Quando, lo scorso 2 aprile, l’ex presidente Trump ha annunciato nuovi dazi del 34% sui prodotti cinesi, Pechino ha risposto colpo su colpo, senza mai invocare un tavolo negoziale. Un atteggiamento che riflette la fiducia di un sistema economico che si è gradualmente sganciato dalla centralità americana. Secondo l’Asian Nikkei Review, tra il 2018 e il 2024 le esportazioni cinesi verso Paesi diversi dagli Stati Uniti sono aumentate di oltre 1 trilione di dollari – il doppio del valore annuale delle esportazioni verso Washington.
Un esempio concreto arriva dal settore agroalimentare: la Cina ha ridotto sensibilmente le importazioni alimentari dagli Usa, diversificando i fornitori di soia (inclusi Brasile e altre economie emergenti) e investendo nello sviluppo di tecnologie agricole in Asia centrale. Parallelamente, Pechino ha avviato una profonda trasformazione della propria struttura industriale, con l’obiettivo di rafforzare l’autonomia tecnologica e scientifica, anche in vista di possibili embarghi su tecnologie avanzate.

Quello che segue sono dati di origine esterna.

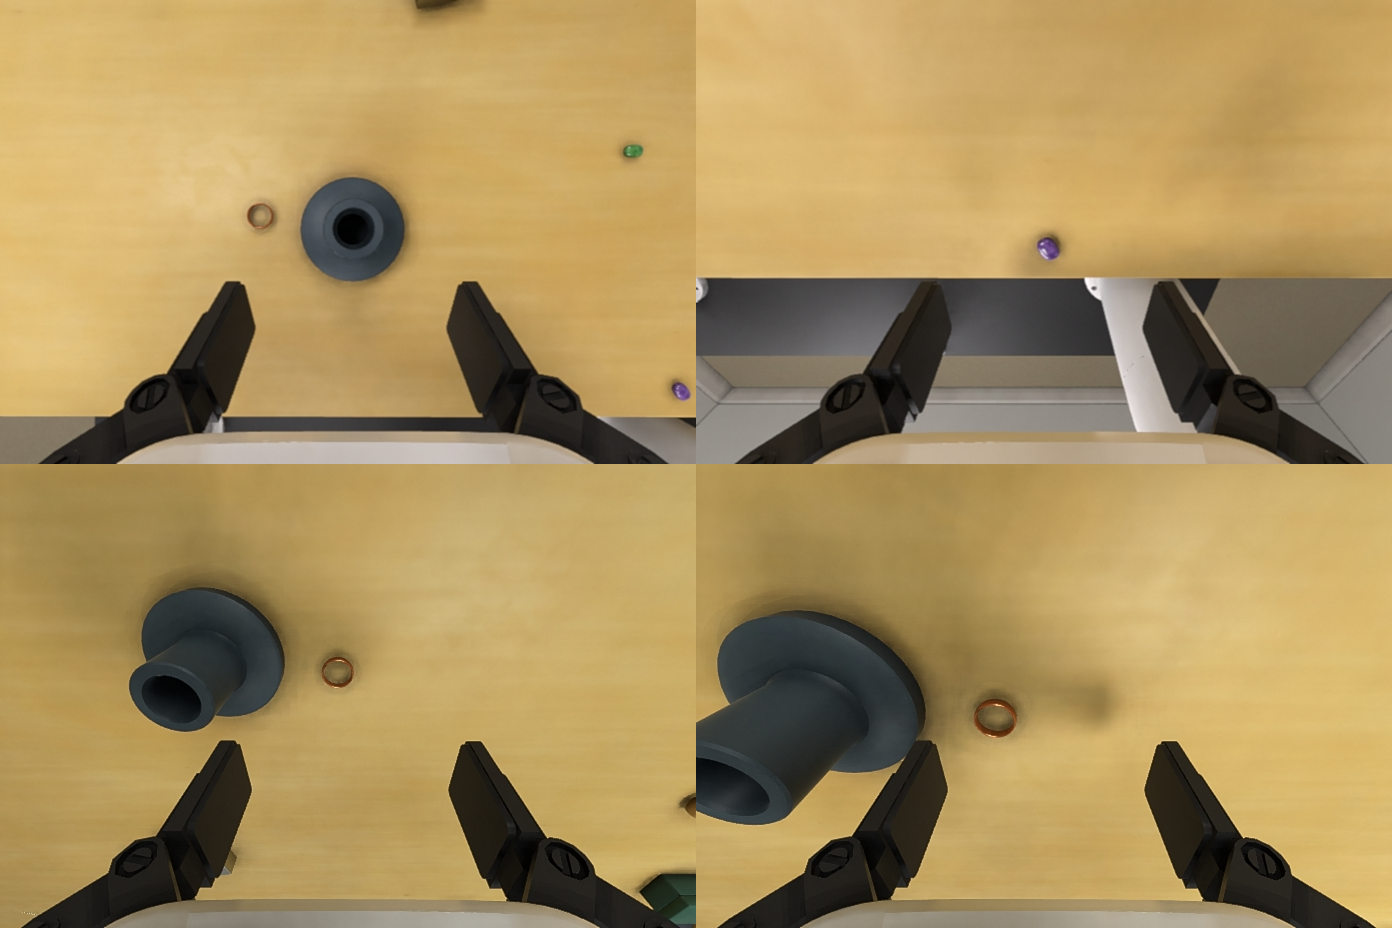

Nella lunga partita dei dazi, la Cina ha un vantaggio chiave: l’assenza di scadenze elettorali. Mentre negli Stati Uniti i cicli politici – come le elezioni di midterm previste per il 2026 – impongono pressioni costanti sull’amministrazione, Xi Jinping può agire con maggiore flessibilità. Una guerra commerciale, per quanto gravosa, diventa quindi più sostenibile sul lungo periodo per Pechino, specie se confrontata con le esigenze del mercato americano in vista della stagione dello shopping natalizio. Un altro punto di forza della Cina è il controllo pressoché totale delle terre rare, indispensabili per l’industria high-tech e militare. Oggi Pechino copre circa il 70% della produzione globale di questi materiali e ne controlla il 90% della raffinazione. Un’arma strategica silenziosa che limita i margini di manovra di Washington.
Nel frattempo, però, il peso dei dazi si fa sentire sull’industria cinese. Se computer e smartphone – i due settori principali dell’export verso gli Usa – sono esentati dalle tariffe, molte altre produzioni stanno già cercando sbocchi altrove. La delocalizzazione industriale è iniziata e con essa il rischio di instabilità occupazionale interna. Al netto delle strategie, una certezza resta: la guerra dei dazi ha un costo crescente per entrambe le superpotenze. E se Xi può contare su una pianificazione di lungo periodo, gli effetti collaterali – dalla chiusura delle piccole imprese alla disoccupazione – potrebbero indebolire anche l’equilibrio cinese.